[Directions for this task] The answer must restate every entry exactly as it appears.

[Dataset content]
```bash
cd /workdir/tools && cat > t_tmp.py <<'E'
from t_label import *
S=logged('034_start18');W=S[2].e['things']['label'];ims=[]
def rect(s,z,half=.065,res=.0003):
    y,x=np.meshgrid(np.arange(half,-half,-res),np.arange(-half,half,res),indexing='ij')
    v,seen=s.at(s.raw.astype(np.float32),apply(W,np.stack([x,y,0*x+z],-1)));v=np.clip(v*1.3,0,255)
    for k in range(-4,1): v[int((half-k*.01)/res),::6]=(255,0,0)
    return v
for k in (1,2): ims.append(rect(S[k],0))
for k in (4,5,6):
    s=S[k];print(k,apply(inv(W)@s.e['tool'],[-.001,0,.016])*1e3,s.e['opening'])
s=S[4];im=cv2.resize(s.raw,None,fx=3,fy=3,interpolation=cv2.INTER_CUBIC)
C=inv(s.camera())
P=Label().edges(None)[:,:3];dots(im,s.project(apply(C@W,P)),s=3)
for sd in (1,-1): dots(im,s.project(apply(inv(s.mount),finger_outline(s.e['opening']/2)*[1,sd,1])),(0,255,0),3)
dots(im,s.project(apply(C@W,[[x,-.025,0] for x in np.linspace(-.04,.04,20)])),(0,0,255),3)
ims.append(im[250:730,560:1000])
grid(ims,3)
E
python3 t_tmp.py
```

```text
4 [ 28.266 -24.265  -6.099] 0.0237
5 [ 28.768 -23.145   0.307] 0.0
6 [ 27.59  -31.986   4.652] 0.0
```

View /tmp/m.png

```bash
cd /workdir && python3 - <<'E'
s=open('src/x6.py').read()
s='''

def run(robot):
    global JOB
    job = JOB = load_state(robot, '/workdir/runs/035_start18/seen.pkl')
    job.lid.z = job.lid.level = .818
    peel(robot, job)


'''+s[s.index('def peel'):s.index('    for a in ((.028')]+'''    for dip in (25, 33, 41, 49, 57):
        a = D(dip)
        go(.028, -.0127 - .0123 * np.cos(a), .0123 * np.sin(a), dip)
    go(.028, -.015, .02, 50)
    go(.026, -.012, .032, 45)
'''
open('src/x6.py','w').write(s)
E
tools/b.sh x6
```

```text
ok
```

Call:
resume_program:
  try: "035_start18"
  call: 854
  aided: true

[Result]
```bash
cd /workdir/tools && cat > t_tmp.py <<'E'
from t_label import *
S=logged('034_start18');W=S[2].e['things']['label'];ims=[]
def rect(s,z,half=.065,res=.0003):
    y,x=np.meshgrid(np.arange(half,-half,-res),np.arange(-half,half,res),indexing='ij')
    v,seen=s.at(s.raw.astype(np.float32),apply(W,np.stack([x,y,0*x+z],-1)));v=np.clip(v*1.3,0,255)
    for k in range(-4,1): v[int((half-k*.01)/res),::6]=(255,0,0)
    return v
for k in (1,2): ims.append(rect(S[k],0))
for k in (4,5,6):
    s=S[k];print(k,apply(inv(W)@s.e['tool'],[-.001,0,.016])*1e3,s.e['opening'])
s=S[4];im=cv2.resize(s.raw,None,fx=3,fy=3,interpolation=cv2.INTER_CUBIC)
C=inv(s.camera())
P=Label().edges(None)[:,:3];dots(im,s.project(apply(C@W,P)),s=3)
for sd in (1,-1): dots(im,s.project(apply(inv(s.mount),finger_outline(s.e['opening']/2)*[1,sd,1])),(0,255,0),3)
dots(im,s.project(apply(C@W,[[x,-.025,0] for x in np.linspace(-.04,.04,20)])),(0,0,255),3)
ims.append(im[250:730,560:1000])
grid(ims,3)
E
python3 t_tmp.py
```

```text
4 [ 28.266 -24.265  -6.099] 0.0237
5 [ 28.768 -23.145   0.307] 0.0
6 [ 27.59  -31.986   4.652] 0.0
```

View /tmp/m.png

```bash
cd /workdir && python3 - <<'E'
s=open('src/x6.py').read()
s='''

def run(robot):
    global JOB
    job = JOB = load_state(robot, '/workdir/runs/035_start18/seen.pkl')
    job.lid.z = job.lid.level = .818
    peel(robot, job)


'''+s[s.index('def peel'):s.index('    for a in ((.028')]+'''    for dip in (25, 33, 41, 49, 57):
        a = D(dip)
        go(.028, -.0127 - .0123 * np.cos(a), .0123 * np.sin(a), dip)
    go(.028, -.015, .02, 50)
    go(.026, -.012, .032, 45)
'''
open('src/x6.py','w').write(s)
E
tools/b.sh x6
```

```text
ok
```

Call:
resume_program:
  try: "035_start18"
  call: 854
  aided: true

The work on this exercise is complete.